Pakistan’s SME Development Vision as spelled out by the SME policy is ‘SME-led economic growth resulting in poverty reduction, creation of jobs and unleashing the entrepreneurial potential of the people of Pakistan’. The SME policy has a vast institutional network consisting of institutions like the Small and Medium Enterprise Authority (SMEDA), the National Productivity Organisation, the Pakistan Software Export Board (PSEB) and the Competitiveness Support Fund. Whilst these organisations have developed a great deal of capacity and can launch a number of high impact programs to encourage entrepreneurship, much more needs to be done in terms of coordination, impact and results.

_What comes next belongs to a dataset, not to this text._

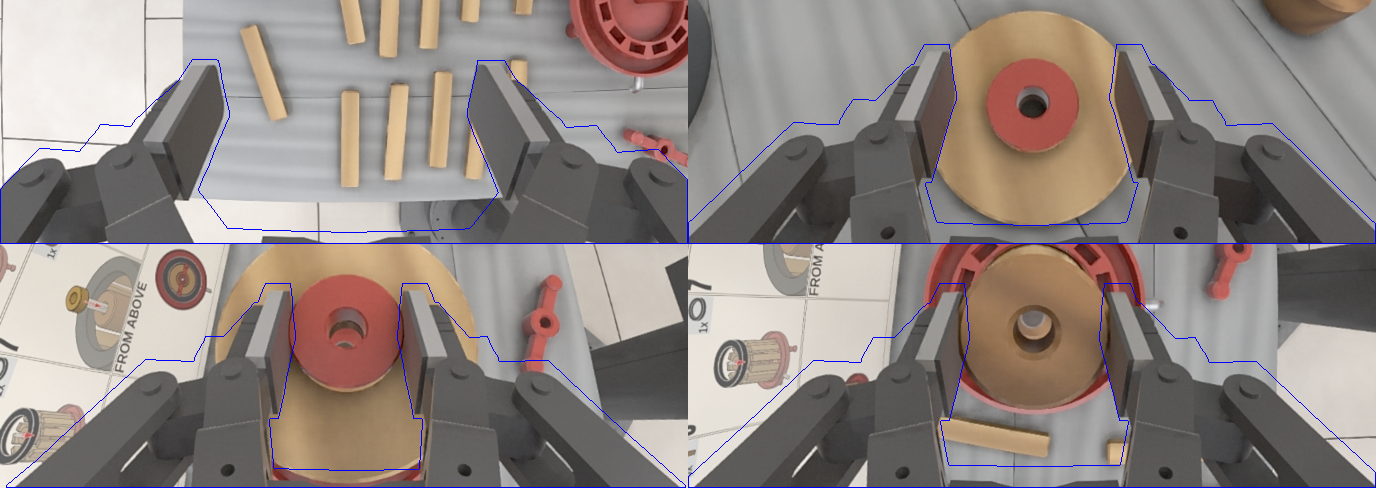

One of the main concerns is that growth of small and medium sized businesses is still constrained due to limited access to financing, bureaucracy, and the absence of a skilled worked force with the tool kit for setting up a successful small business. Wherever such initiatives are underway, they suffer from limited funding, uneven and insufficient government support and lack of coordination. If properly harnessed, small enterprises have the ability to increase the per capita income to a level of US $10,000 in the next ten years. Whilst an institutional network exists, some of the key initiatives that need further capacity and focus are as follows. First, set up and fund training programs for small businesses in vocational schools and universities in urban and major rural areas. Second, banks should ensure adequate funding for small enterprises, which is based on cash flow lending versus asset-based models. Third, the government should fund an early stage equity fund to provide seed capital for early stage start-up ventures where the fund is managed on a private enterprise basis which could be sector specific such as high growth information technology, human development, agriculture, services, and industry. Fourth, efforts should be directed to encourage ideas, progress and innovation through the formation of clusters. Clusters inherently evolve because of 234entrepreneurship. For example, the technology cluster in Pakistan is Lahore and the textile cluster in Pakistan is Faisalabad and Karachi. Most successful businesses in Pakistan are founded by entrepreneurs who are located in a particular area; the cluster forms around these entrepreneurs. Therefore, focusing on entrepreneurship in clusters can have a significant impact, which reinforces the idea of an inclusive growth model that involves the private sector and focuses on investing in education, vocational training and entrepreneurship.